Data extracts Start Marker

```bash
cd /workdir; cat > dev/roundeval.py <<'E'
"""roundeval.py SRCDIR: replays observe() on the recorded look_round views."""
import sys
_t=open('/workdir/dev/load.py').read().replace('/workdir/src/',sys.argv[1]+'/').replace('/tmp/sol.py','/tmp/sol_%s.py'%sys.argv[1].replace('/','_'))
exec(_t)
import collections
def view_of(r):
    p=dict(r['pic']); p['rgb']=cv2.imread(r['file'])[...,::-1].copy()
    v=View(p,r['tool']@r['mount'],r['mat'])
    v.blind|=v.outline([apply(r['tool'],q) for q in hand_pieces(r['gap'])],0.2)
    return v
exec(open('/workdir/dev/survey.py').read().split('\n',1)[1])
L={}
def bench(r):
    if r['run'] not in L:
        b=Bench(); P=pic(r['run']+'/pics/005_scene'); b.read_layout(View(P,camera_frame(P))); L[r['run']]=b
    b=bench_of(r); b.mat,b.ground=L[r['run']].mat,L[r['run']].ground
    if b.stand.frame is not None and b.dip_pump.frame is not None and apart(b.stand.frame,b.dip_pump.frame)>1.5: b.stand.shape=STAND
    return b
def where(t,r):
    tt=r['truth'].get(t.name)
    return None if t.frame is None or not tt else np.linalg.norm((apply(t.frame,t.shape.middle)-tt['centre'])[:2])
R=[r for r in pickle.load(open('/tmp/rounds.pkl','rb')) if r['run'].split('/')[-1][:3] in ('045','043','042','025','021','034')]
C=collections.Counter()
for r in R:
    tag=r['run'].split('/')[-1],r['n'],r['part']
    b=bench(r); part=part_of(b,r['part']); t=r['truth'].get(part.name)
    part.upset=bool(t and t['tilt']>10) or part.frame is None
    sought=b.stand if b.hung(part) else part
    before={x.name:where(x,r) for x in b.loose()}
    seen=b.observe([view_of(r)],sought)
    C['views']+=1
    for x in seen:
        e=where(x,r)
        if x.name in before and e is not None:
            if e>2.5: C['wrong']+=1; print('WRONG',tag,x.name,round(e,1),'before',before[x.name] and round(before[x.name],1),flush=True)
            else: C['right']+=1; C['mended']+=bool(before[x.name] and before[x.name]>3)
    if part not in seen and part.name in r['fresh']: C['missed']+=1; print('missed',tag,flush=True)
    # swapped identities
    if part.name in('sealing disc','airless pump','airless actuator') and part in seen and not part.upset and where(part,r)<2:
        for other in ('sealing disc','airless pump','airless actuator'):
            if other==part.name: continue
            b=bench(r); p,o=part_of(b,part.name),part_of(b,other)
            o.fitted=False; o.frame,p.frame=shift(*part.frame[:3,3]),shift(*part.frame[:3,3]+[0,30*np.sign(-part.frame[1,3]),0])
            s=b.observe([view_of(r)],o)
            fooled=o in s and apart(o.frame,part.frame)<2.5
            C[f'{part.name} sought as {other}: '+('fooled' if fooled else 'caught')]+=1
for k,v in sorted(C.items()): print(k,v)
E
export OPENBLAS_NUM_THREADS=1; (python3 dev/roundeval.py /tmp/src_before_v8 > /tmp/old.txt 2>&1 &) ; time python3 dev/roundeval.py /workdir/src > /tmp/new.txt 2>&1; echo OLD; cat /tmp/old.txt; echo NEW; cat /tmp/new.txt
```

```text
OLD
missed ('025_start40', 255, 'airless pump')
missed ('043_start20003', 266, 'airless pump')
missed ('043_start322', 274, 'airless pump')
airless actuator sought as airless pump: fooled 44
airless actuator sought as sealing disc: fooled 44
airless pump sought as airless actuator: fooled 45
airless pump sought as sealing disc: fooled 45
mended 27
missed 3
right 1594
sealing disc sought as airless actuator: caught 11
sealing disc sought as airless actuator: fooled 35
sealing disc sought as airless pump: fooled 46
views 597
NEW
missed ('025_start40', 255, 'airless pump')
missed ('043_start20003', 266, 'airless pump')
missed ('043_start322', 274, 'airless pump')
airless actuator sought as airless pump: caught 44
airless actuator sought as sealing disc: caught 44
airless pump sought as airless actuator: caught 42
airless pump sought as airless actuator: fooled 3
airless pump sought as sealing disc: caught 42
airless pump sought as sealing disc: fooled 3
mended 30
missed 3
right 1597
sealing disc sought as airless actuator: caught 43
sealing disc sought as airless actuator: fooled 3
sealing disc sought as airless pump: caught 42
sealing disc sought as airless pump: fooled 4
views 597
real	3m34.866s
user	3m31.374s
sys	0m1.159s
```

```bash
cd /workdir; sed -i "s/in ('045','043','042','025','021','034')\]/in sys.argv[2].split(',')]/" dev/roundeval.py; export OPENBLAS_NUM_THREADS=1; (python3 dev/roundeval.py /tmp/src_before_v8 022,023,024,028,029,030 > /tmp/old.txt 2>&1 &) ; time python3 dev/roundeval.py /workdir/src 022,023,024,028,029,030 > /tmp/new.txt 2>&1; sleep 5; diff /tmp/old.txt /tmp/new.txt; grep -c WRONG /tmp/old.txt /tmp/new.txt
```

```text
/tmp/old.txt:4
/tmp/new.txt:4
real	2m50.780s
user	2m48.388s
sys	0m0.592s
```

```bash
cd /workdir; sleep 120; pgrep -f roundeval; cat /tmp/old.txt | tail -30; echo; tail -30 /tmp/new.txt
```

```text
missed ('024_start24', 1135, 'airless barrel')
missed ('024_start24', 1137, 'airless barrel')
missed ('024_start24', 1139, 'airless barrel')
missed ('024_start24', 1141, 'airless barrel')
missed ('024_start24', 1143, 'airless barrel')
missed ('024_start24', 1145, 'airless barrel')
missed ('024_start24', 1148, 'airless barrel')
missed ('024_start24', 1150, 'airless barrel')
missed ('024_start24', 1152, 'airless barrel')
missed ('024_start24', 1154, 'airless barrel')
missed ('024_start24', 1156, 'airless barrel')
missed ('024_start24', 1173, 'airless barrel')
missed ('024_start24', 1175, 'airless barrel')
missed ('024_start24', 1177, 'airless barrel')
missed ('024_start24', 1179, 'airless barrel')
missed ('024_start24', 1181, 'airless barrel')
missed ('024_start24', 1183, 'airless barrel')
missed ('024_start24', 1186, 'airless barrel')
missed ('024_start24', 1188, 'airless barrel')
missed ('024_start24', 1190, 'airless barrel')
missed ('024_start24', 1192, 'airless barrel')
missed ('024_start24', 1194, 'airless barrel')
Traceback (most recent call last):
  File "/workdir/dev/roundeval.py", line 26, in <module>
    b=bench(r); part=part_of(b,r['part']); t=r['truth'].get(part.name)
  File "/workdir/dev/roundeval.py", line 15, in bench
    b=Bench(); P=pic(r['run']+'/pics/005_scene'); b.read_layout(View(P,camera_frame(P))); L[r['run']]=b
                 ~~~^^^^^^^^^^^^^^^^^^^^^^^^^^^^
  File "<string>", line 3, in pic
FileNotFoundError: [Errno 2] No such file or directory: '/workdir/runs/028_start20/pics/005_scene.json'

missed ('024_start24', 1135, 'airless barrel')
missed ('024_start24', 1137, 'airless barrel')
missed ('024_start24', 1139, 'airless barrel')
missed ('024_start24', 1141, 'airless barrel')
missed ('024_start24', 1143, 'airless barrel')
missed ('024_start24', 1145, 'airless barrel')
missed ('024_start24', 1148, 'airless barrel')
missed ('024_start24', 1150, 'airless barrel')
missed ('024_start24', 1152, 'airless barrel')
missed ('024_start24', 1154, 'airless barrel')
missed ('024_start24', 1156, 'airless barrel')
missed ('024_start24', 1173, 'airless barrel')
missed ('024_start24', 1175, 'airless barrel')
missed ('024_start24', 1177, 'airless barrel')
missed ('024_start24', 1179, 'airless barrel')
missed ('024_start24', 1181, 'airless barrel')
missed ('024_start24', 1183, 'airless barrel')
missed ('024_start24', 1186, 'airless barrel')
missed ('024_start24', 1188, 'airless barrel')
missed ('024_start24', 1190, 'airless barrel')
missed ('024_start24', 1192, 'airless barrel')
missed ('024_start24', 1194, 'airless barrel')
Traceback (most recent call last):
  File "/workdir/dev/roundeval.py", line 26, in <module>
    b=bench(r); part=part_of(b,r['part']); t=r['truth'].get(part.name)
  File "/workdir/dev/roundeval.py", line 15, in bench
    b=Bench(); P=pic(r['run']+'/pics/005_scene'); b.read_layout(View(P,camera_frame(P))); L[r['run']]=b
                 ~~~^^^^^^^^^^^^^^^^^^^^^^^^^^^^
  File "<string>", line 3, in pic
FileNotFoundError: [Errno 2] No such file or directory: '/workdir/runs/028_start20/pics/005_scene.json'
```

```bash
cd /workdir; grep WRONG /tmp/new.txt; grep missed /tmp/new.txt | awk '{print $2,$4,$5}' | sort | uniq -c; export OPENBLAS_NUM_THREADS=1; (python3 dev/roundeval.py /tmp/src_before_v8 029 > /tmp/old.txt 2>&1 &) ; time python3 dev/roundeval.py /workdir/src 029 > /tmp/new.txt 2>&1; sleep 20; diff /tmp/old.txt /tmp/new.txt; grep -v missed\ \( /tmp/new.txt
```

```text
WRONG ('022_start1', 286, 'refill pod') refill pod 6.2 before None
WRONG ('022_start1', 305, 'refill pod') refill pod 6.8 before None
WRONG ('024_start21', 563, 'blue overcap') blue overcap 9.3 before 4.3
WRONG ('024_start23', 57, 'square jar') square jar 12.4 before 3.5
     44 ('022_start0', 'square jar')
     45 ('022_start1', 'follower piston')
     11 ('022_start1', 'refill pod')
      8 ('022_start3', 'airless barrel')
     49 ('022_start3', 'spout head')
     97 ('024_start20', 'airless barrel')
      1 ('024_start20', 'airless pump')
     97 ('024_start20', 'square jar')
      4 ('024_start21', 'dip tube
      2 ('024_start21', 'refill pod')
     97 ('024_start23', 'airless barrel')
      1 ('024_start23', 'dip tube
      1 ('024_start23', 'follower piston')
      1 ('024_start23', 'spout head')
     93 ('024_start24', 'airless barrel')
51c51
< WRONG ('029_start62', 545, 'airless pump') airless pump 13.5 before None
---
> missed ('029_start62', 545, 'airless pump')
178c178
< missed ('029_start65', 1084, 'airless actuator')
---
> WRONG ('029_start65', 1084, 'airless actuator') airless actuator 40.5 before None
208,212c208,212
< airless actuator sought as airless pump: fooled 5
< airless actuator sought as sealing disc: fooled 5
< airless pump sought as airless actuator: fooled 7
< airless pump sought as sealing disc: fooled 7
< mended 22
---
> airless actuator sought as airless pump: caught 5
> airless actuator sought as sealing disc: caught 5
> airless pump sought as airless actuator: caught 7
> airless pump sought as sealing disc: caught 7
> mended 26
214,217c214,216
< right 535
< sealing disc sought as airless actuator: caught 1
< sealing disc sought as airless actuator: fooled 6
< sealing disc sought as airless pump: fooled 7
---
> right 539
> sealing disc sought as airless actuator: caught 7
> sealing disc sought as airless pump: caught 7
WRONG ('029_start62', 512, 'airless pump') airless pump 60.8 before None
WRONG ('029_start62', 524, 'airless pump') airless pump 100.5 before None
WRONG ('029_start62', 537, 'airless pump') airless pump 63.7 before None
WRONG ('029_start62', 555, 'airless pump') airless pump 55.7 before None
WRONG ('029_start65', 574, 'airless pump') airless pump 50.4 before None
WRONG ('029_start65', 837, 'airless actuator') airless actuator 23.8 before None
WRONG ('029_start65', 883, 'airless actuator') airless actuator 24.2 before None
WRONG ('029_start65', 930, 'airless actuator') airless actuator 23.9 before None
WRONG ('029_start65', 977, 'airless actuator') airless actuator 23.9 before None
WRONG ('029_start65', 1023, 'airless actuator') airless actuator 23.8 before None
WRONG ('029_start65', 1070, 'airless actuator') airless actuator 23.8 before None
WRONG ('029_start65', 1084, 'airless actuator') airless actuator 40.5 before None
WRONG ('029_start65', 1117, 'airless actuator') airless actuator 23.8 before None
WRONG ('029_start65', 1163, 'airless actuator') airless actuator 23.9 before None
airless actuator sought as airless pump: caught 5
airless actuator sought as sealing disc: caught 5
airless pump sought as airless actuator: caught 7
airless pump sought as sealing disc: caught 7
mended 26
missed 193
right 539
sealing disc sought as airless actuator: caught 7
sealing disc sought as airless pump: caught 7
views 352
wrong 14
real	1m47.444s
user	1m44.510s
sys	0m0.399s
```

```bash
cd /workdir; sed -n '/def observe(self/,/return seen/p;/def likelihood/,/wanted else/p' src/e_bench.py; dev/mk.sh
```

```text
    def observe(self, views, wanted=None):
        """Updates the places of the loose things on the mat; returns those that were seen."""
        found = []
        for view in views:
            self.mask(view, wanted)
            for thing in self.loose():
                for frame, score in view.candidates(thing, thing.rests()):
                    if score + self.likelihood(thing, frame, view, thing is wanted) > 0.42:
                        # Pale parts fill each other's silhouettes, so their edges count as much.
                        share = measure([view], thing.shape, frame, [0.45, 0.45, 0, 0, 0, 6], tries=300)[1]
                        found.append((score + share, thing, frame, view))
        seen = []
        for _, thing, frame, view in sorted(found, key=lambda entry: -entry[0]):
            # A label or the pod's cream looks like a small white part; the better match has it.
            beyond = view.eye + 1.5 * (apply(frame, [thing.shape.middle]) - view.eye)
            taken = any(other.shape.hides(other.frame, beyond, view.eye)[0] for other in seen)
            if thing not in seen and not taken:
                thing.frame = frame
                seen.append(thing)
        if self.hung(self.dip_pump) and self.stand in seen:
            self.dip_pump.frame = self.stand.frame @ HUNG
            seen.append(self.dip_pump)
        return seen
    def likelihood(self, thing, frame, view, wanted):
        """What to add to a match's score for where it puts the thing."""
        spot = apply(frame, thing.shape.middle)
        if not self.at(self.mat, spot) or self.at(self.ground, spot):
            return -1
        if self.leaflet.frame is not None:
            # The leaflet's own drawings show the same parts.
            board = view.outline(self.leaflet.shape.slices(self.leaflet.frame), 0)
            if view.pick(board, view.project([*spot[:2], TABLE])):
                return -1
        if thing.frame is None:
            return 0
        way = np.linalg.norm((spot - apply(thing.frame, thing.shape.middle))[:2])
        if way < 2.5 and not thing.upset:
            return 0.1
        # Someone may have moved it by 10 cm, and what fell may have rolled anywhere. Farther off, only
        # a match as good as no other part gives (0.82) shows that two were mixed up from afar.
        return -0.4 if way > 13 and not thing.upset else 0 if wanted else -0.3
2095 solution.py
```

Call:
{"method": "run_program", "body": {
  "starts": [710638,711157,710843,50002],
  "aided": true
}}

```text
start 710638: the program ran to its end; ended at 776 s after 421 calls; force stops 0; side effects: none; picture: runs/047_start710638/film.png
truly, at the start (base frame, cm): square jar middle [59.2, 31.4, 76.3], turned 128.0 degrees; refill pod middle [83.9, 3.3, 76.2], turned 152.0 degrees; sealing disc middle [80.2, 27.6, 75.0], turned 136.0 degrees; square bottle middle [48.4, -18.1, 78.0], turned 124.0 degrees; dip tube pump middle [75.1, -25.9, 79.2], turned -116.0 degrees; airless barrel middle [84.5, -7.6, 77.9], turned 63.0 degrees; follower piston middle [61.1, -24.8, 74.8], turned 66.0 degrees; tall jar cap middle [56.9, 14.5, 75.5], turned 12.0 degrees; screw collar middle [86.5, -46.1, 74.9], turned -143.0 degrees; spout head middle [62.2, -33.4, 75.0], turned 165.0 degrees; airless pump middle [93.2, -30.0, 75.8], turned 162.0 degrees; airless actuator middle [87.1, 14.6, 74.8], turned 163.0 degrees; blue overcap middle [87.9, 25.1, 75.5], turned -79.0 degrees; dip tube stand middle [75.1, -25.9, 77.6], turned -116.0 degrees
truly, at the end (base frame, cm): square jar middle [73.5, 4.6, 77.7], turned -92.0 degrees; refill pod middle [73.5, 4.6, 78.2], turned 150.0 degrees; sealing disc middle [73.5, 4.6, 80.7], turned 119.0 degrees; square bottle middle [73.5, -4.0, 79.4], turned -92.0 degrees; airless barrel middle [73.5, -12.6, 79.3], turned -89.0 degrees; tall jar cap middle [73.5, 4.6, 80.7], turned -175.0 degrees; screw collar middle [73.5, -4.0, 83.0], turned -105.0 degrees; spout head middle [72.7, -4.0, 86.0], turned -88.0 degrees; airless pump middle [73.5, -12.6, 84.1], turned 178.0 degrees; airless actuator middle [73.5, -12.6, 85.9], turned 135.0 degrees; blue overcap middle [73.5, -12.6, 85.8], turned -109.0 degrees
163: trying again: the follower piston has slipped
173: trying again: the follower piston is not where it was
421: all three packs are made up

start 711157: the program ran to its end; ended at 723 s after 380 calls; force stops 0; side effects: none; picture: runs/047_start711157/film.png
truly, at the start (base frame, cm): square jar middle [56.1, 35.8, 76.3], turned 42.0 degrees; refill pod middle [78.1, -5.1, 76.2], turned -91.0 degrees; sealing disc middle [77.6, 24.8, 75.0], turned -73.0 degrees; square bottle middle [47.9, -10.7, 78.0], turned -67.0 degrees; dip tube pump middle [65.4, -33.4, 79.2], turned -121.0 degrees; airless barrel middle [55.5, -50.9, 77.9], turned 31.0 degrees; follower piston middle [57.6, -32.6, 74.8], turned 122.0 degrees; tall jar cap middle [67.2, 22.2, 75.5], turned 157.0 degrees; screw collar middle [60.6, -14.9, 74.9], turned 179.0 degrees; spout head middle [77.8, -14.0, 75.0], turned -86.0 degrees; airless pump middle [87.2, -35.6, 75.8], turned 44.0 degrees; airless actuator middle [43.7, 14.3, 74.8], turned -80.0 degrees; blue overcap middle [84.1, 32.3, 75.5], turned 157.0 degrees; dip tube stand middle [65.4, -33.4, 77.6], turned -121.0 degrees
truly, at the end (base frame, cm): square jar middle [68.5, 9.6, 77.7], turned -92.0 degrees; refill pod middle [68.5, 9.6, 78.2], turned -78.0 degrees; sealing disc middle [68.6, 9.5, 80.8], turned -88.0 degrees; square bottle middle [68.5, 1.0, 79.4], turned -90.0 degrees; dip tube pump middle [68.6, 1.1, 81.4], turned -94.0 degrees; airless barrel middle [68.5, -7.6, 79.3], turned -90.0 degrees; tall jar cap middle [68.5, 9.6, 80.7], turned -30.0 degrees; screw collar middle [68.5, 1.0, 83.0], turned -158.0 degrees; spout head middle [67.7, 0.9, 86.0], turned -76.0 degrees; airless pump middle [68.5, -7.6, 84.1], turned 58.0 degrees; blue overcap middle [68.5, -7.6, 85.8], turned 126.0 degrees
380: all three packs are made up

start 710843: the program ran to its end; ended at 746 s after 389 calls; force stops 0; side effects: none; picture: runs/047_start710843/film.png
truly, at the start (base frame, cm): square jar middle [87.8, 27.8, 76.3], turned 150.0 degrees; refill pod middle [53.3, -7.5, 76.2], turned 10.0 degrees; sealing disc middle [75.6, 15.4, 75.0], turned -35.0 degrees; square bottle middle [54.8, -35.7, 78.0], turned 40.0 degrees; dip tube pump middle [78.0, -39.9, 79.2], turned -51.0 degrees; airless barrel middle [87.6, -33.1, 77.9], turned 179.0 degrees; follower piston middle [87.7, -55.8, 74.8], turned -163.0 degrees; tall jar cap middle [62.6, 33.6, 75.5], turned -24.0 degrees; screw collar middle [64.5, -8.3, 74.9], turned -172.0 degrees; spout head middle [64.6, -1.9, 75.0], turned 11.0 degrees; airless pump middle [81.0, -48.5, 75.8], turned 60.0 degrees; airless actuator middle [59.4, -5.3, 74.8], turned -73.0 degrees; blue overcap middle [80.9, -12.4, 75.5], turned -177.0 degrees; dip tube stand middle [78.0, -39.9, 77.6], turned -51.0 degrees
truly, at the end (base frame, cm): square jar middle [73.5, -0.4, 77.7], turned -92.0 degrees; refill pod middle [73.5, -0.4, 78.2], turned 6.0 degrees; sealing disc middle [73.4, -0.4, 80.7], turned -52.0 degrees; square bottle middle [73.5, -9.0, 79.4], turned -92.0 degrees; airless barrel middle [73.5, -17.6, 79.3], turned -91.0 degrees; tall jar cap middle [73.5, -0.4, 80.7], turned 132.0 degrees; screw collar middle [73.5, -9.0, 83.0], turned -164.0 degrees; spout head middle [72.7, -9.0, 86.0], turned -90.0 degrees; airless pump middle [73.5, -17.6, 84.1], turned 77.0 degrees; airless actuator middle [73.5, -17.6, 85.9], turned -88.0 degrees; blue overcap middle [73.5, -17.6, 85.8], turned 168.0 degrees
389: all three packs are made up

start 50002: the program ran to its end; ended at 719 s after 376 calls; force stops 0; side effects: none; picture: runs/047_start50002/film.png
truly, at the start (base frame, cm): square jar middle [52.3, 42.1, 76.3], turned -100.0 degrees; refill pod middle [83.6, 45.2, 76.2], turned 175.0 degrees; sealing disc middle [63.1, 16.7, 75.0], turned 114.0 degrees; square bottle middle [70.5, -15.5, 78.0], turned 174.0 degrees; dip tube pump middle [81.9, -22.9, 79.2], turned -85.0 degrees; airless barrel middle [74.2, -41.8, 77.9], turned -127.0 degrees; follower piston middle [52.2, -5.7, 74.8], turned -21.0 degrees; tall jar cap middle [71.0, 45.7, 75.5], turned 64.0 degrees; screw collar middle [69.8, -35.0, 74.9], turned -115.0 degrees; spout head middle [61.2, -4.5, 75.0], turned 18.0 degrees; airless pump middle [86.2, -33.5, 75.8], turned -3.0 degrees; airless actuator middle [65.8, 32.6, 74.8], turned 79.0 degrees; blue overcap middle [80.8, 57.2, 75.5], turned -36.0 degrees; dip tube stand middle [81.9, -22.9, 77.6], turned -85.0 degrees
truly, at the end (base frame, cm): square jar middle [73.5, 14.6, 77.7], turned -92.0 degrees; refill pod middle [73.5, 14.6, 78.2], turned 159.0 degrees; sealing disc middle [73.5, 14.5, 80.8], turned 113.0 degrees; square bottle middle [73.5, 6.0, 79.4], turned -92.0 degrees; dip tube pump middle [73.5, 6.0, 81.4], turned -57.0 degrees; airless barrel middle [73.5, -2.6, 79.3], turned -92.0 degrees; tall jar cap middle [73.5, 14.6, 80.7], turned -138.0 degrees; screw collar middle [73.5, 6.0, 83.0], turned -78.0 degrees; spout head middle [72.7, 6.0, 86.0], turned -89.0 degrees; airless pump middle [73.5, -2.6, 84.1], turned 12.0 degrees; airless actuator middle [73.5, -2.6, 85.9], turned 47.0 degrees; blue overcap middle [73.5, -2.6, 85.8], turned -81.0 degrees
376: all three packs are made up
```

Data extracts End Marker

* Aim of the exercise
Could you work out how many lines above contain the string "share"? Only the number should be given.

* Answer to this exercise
2